Впитываю все это глазами Алеши, что умею делать с тех пор, как полюбила его и этим ввела в круг своего зрения. Сталин – он же Ленин: то новое и непогрешимое, что противопоставляет школьник старому – бабушкам, дедушкам – и в чем формируется его сознание. И старее и антагонистичнее всего – эта маленькая обезглавленная церквушка. Глядя на нее, думает: “Религия – опиум народов”. Бегонию любит, потому что эстет. И потому, что это подарок матери. Гордится матерью, ее красотой, ее известностью и любит младенчески эгоистично, но уже с зачатками рыцарственности. Потом это, может быть, станет культом, как у Даниила Жуковского, сына покойной Аделаиды Герцык, и у другого Даниила (Андреева). От матери унаследовал интерес к Толстому (мать читает отрывок из “Анны Карениной” на эстраде). Оба фрегата на фарфоре дороги ему, потому что говорят об адмиралах, о морской службе – мечта Алеши в последние годы.
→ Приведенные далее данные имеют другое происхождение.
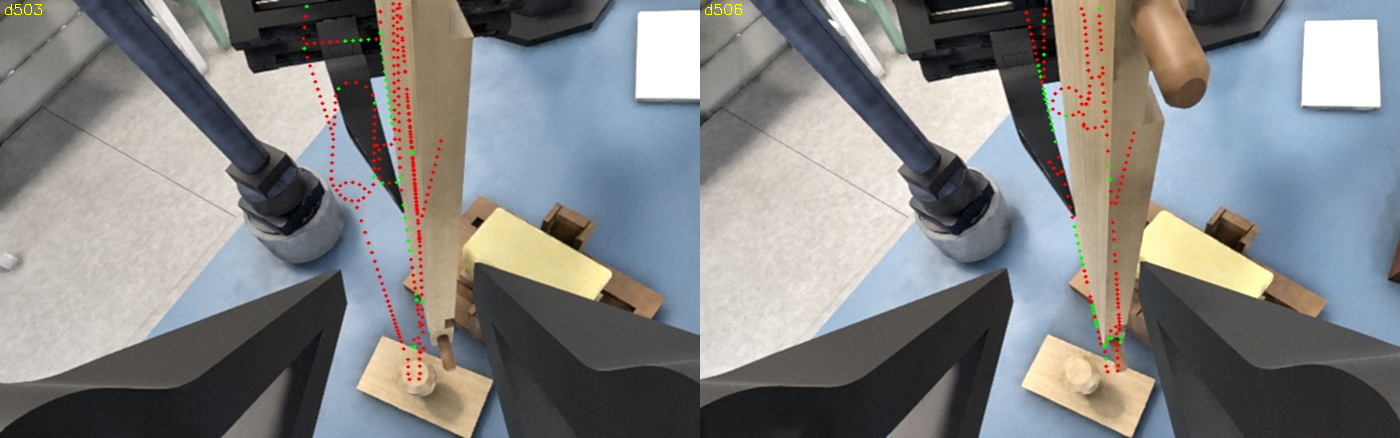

Отец – крепкая связь. Но видит его слабые стороны и иногда критически, свысока эгоистичен и эгоцентричен, но понемножку выбирается из петли эгоизма, чему помогает доброта. И отчасти суровые обличения бабушки. Бабушку не сумел оценить – ее честности, ее мысли, активности, прямоты и человечности. Видит в ней только те маленькие нелепости, какие во всякой старости неизбежны (ущербная ориентации, забывчивость, норой медленный процесс припоминания и т. д.).
22 декабря. 1-й час ночи
Все уехали к Юре (Тарасову) в Преображенку, где он заведует психиатрическим отделением. Празднуют день его рождения. Он появился на свет 35 лет тому назад в стенах военного госпиталя в Киеве. Он так сильно кричал – так громко и так неумолчно, что я сбежала от Тарасовых в один раззолоченный еврейский палаццо, где перед этим давала урок. Это были безумные дни – ранена была душа жестокой болью, но обратила боль в какое-то вихревое движение. Вечеринки, фестивали, катание на тройках. Даже цыганские романсы пела. Даже в маскараде однажды была.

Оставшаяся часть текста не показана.